Not all planners are similarly motivated.

“The first time I don’t think you’re putting clients first, I don’t want you here,” says Ed Cofrancesco, CEO of IAA.

In recent weeks, the SEC has charged an ex-Wells Fargo advisor for allegedly stealing from elderly clients suffering from Alzheimer’s and a broker who allegedly convinced investment students to fund his unprofitable franchise, among other settlements.

To prevent such occurrences, state regulators, or firms themselves, place advisors that could be at risk of harming clients on heightened regulation programs.

“Heightened supervision isn’t something that is usually taken lightly, or required lightly,” says Paul Foley, an attorney at Kilpatrick Townsend & Stockton. Advisors might receive this extra oversight if they have outside business activities or have client complaints from annuity sales. Usually the supervision means someone will be looking over the broker’s dealings, or one specific area, he says.

But is heightened supervision working?

At first glance, yes. A September 2018 report by NASAA says 90% of advisors on heightened supervision didn’t have additional complaints, according to a pool of 112 firms examined.

But not all of the firms in the report had policies, or used them, says Frank Borger-Gilligan, who oversaw the coordinated exam report as chair of the broker-dealer section.

“Some of the firms that did have heightened supervision plans seemed to not be following them or weren’t even aware that they existed,” says Borger-Gilligan. “That’s troubling from a standpoint of whether it’s worth anything at all to even have these levels of heightened supervision.”

About 20% of the firms that did have procedures failed to enforce them, according to the report. About half of the firms with heightened regulation policies didn’t have a path set in place for brokers to exit after a time period of completion.

“These numbers indicate that there is much work to be done both in regard to the new FINRA rules and state requirements regarding supervision,” the study said.

Additionally, more than 36% of the heightened supervision policies did not address criteria for new hires. This has the potential to propose problems: There were 46,658 brokers with serious disclosures on their record in 2015, according to a 2017 study on financial advisor misconduct.

“There are some firms that are willing to take on brokers that have faced challenges in the past,” the attorney Foley says. “There are some that are more likely than others.”

But red dots on a BrokerCheck record don’t always tell a conclusive story, according to Cofrancesco.

“We don’t turn anyone away just because they have a regulatory history. We want to know more than that,” says Cofrancesco. He adds: “We believe that there are always extenuating circumstances and two sides to every story, and everybody’s entitled to due process.”

However, IAA has a case-by-case process in place for new advisors to guarantee there will be no missteps. The process begins on the hiring committee, according to Richard Weiss, CCO at IAA (Cofrancesco does not sit on the committee). Compliance and legal team members evaluate brokers with a history of client complaints or regulations, sometimes restricting the advisors from selling certain types of products or mandating frequent reviews and supervision. Follow-up is very important, even after a period of heightened regulation is over, Weiss says.
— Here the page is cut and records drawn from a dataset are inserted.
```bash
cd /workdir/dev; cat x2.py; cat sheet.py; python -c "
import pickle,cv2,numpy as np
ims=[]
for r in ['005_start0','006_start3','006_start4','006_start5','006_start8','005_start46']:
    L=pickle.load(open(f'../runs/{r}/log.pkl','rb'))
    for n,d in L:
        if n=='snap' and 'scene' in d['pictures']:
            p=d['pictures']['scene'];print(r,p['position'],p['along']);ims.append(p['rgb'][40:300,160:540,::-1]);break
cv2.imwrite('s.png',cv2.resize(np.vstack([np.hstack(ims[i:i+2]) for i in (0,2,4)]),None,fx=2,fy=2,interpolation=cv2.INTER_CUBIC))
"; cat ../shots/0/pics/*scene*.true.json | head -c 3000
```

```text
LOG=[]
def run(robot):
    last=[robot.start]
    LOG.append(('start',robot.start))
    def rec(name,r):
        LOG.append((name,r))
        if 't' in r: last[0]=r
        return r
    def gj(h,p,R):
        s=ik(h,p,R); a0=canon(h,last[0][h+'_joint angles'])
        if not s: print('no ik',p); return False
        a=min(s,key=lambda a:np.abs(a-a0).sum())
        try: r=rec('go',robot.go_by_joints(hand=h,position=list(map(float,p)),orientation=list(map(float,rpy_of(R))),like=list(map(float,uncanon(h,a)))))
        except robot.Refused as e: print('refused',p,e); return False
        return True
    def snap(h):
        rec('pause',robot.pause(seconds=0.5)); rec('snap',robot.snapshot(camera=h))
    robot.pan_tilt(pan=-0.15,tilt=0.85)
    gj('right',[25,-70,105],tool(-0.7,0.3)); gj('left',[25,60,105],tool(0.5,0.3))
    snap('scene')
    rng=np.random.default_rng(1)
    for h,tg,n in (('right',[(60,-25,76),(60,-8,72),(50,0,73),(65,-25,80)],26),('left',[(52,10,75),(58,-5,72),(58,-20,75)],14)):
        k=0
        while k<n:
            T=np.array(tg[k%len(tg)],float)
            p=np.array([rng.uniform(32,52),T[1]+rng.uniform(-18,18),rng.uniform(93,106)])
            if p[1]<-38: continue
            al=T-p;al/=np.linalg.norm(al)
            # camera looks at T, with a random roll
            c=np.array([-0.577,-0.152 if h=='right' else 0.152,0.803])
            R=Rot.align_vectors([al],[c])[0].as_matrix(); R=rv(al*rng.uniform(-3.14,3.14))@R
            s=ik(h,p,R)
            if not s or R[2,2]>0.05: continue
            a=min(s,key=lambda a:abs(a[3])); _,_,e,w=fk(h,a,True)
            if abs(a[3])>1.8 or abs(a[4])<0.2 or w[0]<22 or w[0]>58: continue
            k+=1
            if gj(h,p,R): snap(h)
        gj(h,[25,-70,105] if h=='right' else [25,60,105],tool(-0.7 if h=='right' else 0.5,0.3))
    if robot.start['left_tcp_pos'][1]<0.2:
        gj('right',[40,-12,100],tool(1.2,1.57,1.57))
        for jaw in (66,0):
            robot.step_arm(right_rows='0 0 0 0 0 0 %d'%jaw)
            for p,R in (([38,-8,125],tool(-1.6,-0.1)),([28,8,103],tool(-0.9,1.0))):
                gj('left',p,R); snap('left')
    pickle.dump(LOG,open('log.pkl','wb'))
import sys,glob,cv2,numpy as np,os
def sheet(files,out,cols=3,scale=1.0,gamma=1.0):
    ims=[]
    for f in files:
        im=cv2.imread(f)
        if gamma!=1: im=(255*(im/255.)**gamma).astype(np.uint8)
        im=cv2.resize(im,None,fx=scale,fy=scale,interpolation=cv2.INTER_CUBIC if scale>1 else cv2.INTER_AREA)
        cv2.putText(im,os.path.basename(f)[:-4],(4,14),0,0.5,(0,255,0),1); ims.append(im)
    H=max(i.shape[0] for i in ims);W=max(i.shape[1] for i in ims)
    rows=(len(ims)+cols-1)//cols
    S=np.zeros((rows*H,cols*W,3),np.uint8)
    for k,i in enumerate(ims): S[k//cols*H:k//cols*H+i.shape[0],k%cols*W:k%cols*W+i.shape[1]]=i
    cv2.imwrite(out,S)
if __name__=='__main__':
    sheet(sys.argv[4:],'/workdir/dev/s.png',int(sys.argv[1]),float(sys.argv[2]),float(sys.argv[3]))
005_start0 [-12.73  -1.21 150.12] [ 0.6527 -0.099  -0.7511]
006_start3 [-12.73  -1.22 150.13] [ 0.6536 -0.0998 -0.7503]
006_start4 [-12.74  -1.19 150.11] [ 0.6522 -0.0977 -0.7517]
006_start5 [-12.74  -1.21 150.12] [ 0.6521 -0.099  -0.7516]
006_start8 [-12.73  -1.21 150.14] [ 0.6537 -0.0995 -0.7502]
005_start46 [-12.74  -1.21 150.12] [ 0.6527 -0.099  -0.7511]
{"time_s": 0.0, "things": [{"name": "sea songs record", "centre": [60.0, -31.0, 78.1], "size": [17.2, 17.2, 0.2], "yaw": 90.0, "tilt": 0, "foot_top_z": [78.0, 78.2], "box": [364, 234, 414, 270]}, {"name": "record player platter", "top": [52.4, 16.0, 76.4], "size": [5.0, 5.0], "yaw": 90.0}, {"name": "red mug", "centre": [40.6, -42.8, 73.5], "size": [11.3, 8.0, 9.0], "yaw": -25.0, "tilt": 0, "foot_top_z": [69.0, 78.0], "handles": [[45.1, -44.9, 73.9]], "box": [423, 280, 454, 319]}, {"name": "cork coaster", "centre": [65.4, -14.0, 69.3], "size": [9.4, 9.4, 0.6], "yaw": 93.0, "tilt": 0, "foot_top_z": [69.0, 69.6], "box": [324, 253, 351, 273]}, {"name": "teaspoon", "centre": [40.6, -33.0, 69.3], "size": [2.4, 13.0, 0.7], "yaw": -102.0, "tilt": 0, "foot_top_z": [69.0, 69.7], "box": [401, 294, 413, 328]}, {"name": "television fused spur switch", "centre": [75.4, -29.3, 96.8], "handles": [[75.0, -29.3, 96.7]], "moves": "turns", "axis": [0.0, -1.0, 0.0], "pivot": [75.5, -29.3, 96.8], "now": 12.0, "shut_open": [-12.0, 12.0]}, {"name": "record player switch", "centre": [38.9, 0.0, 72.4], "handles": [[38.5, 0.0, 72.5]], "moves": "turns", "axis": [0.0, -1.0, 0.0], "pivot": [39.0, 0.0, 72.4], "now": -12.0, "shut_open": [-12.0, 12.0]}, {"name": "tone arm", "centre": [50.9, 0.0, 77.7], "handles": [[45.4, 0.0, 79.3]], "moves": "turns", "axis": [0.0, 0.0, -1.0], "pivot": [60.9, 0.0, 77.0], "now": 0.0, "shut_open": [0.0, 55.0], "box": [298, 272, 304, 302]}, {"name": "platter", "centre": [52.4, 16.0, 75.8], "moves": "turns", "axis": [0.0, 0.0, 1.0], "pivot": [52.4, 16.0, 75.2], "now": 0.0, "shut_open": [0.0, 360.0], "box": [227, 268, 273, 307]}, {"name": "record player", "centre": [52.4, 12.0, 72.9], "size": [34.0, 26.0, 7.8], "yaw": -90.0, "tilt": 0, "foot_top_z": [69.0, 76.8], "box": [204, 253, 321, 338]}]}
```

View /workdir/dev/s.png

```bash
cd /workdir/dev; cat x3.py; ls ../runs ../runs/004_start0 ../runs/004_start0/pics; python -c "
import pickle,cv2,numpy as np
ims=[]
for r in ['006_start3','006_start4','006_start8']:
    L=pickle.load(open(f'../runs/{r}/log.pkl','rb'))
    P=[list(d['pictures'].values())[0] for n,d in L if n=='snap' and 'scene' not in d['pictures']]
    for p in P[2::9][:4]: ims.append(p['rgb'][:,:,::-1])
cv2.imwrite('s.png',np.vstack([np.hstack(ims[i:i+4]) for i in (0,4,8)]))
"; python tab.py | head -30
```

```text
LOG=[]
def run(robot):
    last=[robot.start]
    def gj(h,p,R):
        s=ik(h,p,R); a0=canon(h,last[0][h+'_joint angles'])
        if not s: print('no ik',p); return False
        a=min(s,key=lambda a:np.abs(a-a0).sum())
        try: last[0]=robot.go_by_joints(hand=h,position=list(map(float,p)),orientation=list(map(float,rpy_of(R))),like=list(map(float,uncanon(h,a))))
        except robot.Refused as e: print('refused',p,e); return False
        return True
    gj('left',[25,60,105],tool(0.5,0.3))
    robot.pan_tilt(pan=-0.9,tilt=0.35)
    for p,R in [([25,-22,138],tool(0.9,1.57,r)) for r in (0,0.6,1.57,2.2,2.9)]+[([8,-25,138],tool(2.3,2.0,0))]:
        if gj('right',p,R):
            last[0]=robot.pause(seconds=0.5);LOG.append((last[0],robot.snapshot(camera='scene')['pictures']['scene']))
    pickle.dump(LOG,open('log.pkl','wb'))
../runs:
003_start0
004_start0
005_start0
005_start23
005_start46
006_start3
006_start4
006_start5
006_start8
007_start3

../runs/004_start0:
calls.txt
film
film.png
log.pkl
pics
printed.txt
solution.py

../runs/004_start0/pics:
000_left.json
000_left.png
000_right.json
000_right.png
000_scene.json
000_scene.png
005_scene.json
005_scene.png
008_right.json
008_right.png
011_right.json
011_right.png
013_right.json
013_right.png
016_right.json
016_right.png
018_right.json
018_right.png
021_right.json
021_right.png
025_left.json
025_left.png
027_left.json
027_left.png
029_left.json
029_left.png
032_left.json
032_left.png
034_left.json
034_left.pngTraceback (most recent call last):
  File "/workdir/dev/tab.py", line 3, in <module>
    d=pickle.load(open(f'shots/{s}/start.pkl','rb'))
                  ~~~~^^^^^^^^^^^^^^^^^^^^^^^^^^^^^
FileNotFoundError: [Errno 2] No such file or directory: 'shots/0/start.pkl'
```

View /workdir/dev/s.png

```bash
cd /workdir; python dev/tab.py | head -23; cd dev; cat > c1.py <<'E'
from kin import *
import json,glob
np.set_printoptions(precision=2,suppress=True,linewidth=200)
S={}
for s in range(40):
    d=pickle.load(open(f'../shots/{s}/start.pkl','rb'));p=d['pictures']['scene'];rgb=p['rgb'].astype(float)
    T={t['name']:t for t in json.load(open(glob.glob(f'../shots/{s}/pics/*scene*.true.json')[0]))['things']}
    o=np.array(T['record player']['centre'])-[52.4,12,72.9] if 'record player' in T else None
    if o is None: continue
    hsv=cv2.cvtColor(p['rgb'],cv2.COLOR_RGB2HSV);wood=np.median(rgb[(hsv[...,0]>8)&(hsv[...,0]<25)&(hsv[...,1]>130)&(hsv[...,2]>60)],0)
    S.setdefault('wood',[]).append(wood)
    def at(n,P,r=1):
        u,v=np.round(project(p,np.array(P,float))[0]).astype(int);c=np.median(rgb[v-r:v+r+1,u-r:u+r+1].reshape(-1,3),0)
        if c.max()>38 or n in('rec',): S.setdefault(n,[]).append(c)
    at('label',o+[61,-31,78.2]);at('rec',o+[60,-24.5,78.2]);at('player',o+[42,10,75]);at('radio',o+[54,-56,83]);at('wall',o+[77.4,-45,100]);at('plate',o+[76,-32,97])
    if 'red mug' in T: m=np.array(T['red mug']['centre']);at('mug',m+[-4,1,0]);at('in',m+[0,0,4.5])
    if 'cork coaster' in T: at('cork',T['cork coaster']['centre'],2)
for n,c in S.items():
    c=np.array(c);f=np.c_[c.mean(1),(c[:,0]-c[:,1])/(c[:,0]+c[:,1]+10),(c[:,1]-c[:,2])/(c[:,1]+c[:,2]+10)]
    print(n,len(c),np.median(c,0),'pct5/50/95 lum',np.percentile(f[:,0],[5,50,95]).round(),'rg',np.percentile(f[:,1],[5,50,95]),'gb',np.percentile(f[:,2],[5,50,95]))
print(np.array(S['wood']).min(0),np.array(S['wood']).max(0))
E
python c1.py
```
IAA takes these precautions on top of its standard compliance procedures for all the firm’s advisors.

“Our general procedures usually encompass more, or at least the same as what the states impose,” he says.

Another potential red flag from the report: Less than 35% of individuals responsible for heightened supervision were on-site, according to the report. Hiring out compliance is something frowned upon by regulators, says Foley.

“I’ve seen some actions against outsourced CCO’s that end up being reflective of the fact that they just weren’t there. And because of that, they weren’t able to effectively do their jobs,” Foley says.

However, Weiss says having someone on-site doesn’t make much of a difference, as most of the evaluation is done electronically.

Whether in-house or out, the report shows that heightened supervision works, when used.

And if it isn’t working, the answer is simple, according to Cofrancisco.

“If you have suspicions, just get rid of the person,” he says.